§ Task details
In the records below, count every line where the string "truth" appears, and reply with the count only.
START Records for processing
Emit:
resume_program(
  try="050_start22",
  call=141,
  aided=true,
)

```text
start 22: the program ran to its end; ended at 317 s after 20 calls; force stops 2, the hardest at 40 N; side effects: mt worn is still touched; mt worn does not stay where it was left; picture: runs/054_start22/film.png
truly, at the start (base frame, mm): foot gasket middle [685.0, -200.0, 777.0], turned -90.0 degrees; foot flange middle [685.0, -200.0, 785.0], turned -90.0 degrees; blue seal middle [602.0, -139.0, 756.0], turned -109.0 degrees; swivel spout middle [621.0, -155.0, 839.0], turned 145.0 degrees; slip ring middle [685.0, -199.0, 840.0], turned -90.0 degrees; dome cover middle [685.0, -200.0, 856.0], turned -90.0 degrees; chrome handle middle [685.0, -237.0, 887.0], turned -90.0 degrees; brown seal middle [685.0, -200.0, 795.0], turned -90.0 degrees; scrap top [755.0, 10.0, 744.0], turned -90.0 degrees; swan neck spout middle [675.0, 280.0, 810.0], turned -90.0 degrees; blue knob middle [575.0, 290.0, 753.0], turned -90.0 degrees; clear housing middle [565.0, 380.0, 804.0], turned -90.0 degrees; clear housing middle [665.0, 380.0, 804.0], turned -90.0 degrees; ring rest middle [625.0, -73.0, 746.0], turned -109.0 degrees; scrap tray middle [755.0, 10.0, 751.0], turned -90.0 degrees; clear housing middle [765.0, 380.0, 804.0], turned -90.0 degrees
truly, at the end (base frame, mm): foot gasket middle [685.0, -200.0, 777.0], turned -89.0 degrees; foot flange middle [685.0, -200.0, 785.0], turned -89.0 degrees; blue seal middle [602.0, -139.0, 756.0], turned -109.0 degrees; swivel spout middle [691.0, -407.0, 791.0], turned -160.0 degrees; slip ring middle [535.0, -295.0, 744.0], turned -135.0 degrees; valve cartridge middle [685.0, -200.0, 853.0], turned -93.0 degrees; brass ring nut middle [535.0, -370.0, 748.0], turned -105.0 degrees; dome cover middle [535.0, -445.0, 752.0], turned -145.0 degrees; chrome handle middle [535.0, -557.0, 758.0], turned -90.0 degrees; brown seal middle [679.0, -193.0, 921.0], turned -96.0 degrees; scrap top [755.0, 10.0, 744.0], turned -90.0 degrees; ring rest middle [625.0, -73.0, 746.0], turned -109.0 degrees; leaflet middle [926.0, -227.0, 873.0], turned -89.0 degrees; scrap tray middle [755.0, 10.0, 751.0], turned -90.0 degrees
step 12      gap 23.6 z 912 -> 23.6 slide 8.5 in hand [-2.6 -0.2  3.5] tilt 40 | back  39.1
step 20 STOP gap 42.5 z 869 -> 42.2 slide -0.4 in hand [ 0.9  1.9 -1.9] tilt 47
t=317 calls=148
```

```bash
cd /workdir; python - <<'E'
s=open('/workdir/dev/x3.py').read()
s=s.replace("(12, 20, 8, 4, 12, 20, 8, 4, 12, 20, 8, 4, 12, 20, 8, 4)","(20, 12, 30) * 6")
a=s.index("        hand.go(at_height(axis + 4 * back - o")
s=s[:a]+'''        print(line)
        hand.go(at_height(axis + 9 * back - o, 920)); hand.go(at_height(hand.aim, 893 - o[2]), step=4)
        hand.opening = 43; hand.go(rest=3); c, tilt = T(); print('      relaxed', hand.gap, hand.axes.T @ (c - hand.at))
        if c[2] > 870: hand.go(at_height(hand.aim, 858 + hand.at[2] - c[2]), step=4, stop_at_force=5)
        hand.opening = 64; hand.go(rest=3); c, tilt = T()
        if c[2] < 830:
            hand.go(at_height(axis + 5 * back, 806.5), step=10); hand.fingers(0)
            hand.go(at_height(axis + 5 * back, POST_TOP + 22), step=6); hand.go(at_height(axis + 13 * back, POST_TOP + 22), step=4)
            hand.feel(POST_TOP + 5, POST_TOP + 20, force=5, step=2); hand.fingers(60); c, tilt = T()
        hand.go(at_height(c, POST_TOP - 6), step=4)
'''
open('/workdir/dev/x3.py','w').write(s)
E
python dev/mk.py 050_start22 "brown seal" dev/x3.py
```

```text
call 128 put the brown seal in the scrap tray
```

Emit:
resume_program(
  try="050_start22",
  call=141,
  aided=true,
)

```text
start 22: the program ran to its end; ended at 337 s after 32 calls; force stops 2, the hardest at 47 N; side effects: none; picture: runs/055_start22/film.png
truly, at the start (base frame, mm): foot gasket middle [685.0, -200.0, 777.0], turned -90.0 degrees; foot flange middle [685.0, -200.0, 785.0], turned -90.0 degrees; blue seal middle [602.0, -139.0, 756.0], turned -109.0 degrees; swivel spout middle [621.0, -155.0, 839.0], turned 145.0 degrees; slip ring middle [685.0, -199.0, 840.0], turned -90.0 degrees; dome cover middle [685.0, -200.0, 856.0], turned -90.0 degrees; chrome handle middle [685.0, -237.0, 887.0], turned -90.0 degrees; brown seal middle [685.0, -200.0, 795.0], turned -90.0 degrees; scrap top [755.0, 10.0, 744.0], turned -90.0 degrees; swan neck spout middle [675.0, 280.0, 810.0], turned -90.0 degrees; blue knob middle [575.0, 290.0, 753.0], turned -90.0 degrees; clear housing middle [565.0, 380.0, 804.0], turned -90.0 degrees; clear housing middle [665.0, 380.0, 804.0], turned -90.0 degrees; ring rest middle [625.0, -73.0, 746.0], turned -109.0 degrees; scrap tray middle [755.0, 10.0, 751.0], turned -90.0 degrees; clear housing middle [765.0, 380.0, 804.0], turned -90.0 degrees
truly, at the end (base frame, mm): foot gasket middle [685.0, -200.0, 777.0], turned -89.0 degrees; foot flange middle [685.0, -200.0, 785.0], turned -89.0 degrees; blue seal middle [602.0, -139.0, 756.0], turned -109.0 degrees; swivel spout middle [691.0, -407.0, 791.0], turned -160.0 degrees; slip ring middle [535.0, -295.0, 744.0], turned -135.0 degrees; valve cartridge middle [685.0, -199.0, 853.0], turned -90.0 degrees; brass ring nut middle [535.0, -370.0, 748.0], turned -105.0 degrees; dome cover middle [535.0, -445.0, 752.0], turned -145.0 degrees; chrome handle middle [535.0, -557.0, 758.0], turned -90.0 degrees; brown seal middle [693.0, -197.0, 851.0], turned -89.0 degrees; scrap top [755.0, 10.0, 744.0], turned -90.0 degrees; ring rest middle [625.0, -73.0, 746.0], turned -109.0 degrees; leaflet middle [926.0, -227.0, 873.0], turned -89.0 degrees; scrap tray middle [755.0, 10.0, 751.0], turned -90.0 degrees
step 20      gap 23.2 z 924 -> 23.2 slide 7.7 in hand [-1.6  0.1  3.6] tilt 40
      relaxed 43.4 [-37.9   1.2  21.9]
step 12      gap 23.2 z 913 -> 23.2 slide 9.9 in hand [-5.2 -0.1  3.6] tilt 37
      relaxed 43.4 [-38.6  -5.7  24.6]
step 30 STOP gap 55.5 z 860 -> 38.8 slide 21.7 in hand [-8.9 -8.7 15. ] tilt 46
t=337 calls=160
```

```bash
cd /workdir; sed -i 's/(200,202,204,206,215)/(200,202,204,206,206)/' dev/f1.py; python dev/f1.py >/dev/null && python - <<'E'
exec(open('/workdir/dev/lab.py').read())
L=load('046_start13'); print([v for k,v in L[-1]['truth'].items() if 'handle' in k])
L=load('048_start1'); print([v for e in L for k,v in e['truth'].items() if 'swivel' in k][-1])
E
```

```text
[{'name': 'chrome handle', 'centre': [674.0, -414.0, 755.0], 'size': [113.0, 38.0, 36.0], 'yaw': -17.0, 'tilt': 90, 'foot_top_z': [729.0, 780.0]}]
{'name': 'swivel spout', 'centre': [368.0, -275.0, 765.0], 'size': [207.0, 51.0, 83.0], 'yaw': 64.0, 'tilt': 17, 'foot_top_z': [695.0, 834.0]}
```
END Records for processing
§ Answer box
2